Figure 3 shows the percentage of bad nodes selected to provide sensing results. TaaS outperforms EigenTrust, PeerTrust, ServiceTrust, and Adaptive IoT Trust as time progresses because unlike Adaptive IoT Trust [9], TaaS can leverage cloud service to aggregate broad evidence from all nodes having service experiences with IoT devices reporting sensing results.

Fig. 3.
figure 3

Percentage of Bad IoT devices selected to provide CO sensing service for the air pollution detection and response application.

4 Conclusion

In this paper we developed a scalable TaaS cloud utility leveraging a cloud hierarchy that can provide integrated mobility, service, and trust management of a huge number of IoT devices.

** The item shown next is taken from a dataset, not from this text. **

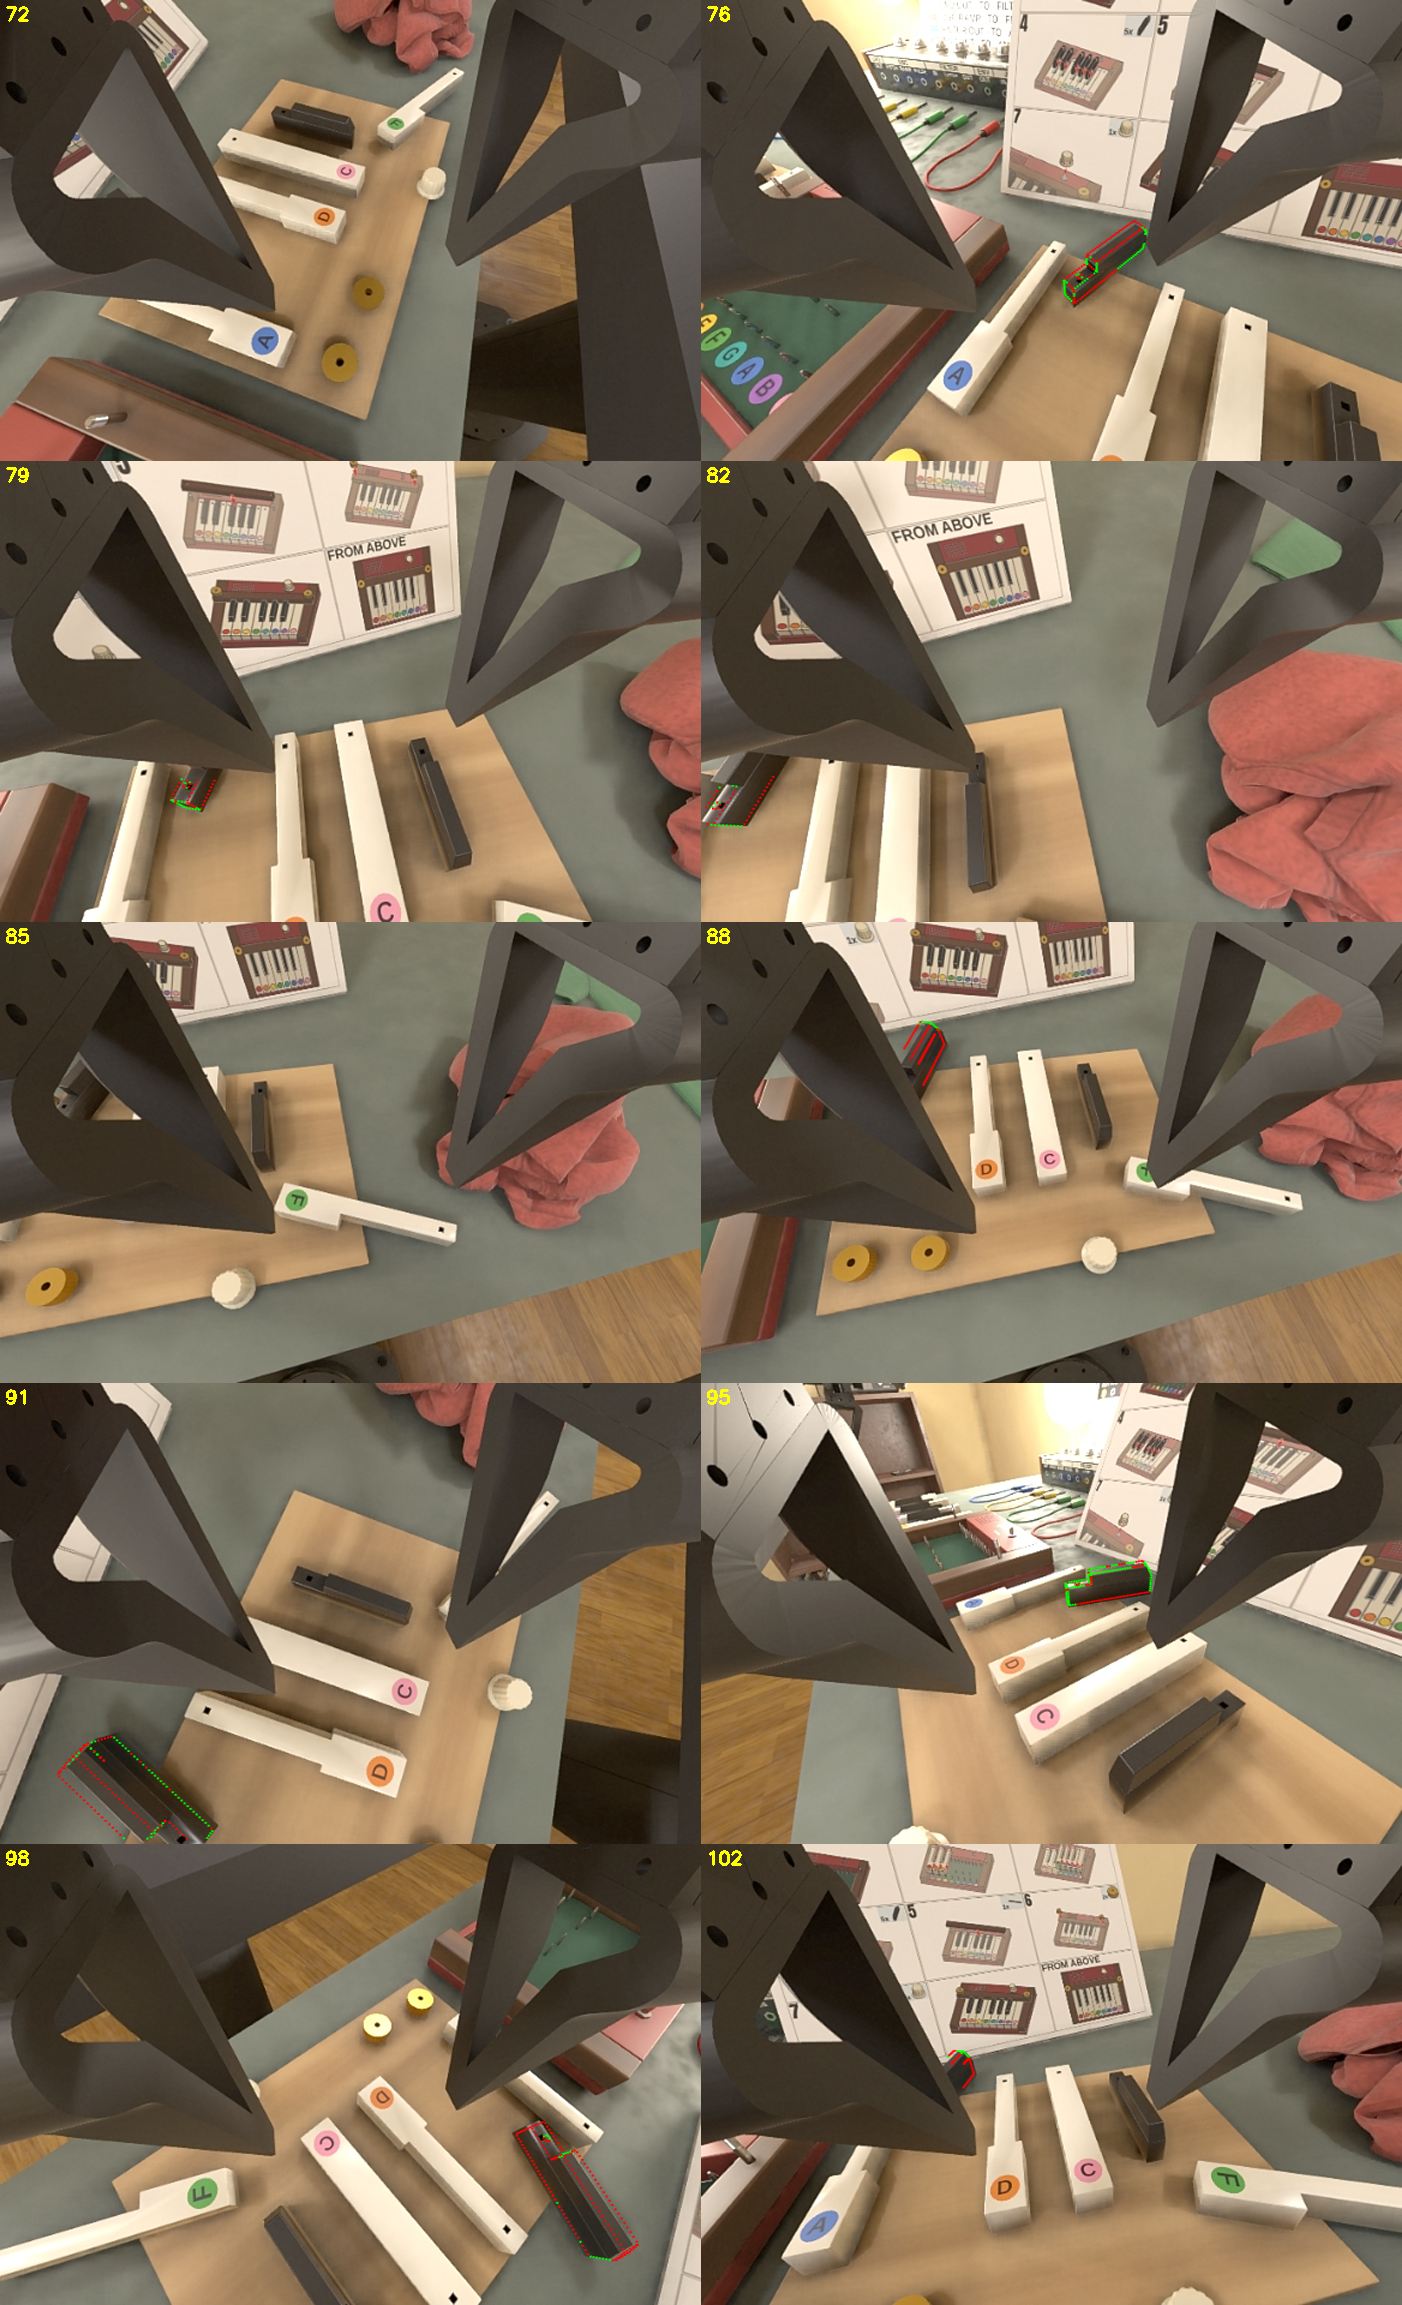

Through an air pollution detection and response IoT application, we demonstrated that our TaaS cloud utility outperforms existing distributed IoT/P2P trust protocols while achieving scalability and accuracy of selecting trustworthy participants, because it can leverage simple yet powerful store-process-forward and for-ward-wait-reply cloud computing paradigms to aggregate broad service evidence from all nodes in the system.

In this paper we only conducted performance comparison of TaaS against existing distributed IoT trust protocols in terms of the accuracy of selecting trustworthy participants. In the future, we plan to conduct more experiments to quantify the gain of our scalability design in terms of performance metrics such as resource overhead, energy consumption, and service latency.